Trump dismantled three of the four threats the Donroe Doctrine identified in Latin America. The fourth may not have a seat at the table in Beijing next week

Trump-Xi Summit in China Next Week as Washington Regains Foothold in Latin America. But Beijing Isn’t Going Quietly
Chinese Leader Xi Jinping speaks before the Politburo Standing Committee at the Great Hall of the People in Beijing, Sunday, Oct. 23, 2022. Credit: Ng Han Guan/AP. Edited by Sociedad Media

When President Trump flies to China next week for a summit meeting with his counterpart Xi Jinping, the formal agenda will focus on trade, the Iran war, AI, and Taiwan. Those are some of the most consequential subjects of our time. But what may not be on the table is another major foothold in the 21st century: Latin America.

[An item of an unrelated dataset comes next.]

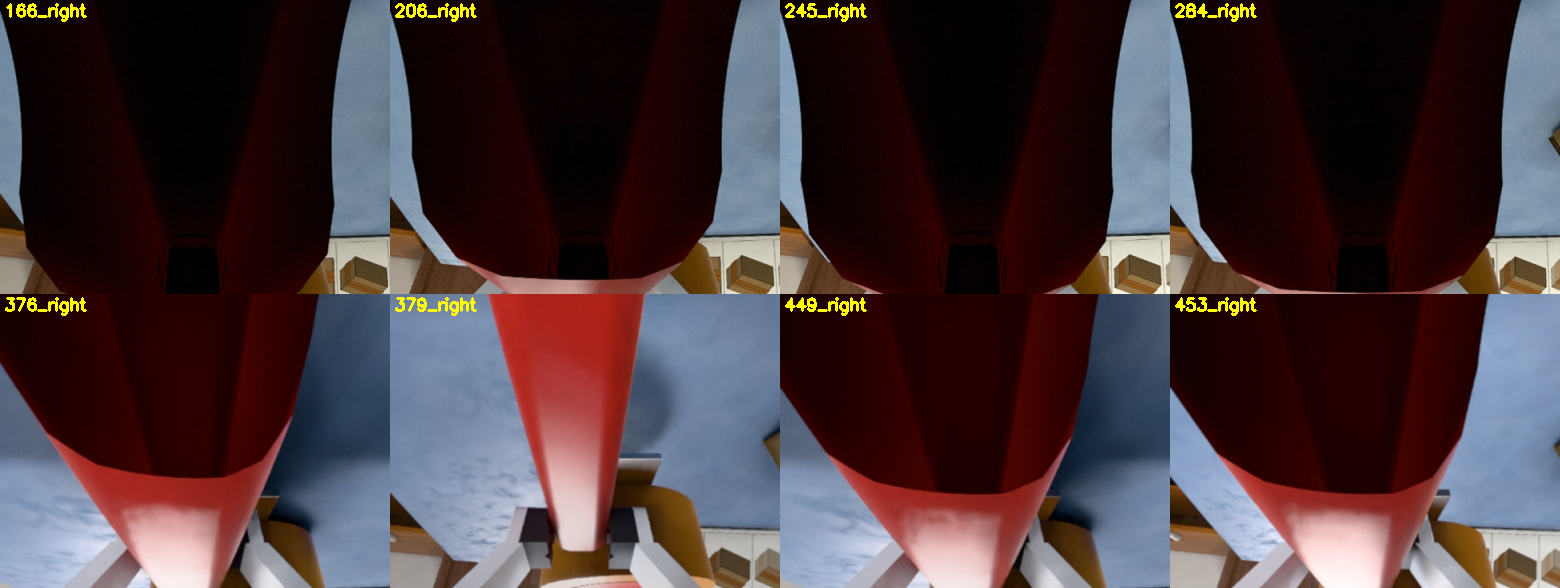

For the past four months, the Trump administration has executed the most aggressive restructuring of hemispheric power in a generation. It captured Venezuela’s president and is attempting to embark on a democratic transition. It is strengthening its blockade around Cuba, joined a turf war in Ecuador, and last week, indicted a sitting governor in Mexico. It authorized military exercises on Argentine soil, convened twelve Caribbean and Latin American leaders at the Shield of the Americas summit, and declared that hostile foreign influence would no longer be tolerated in the Western Hemisphere.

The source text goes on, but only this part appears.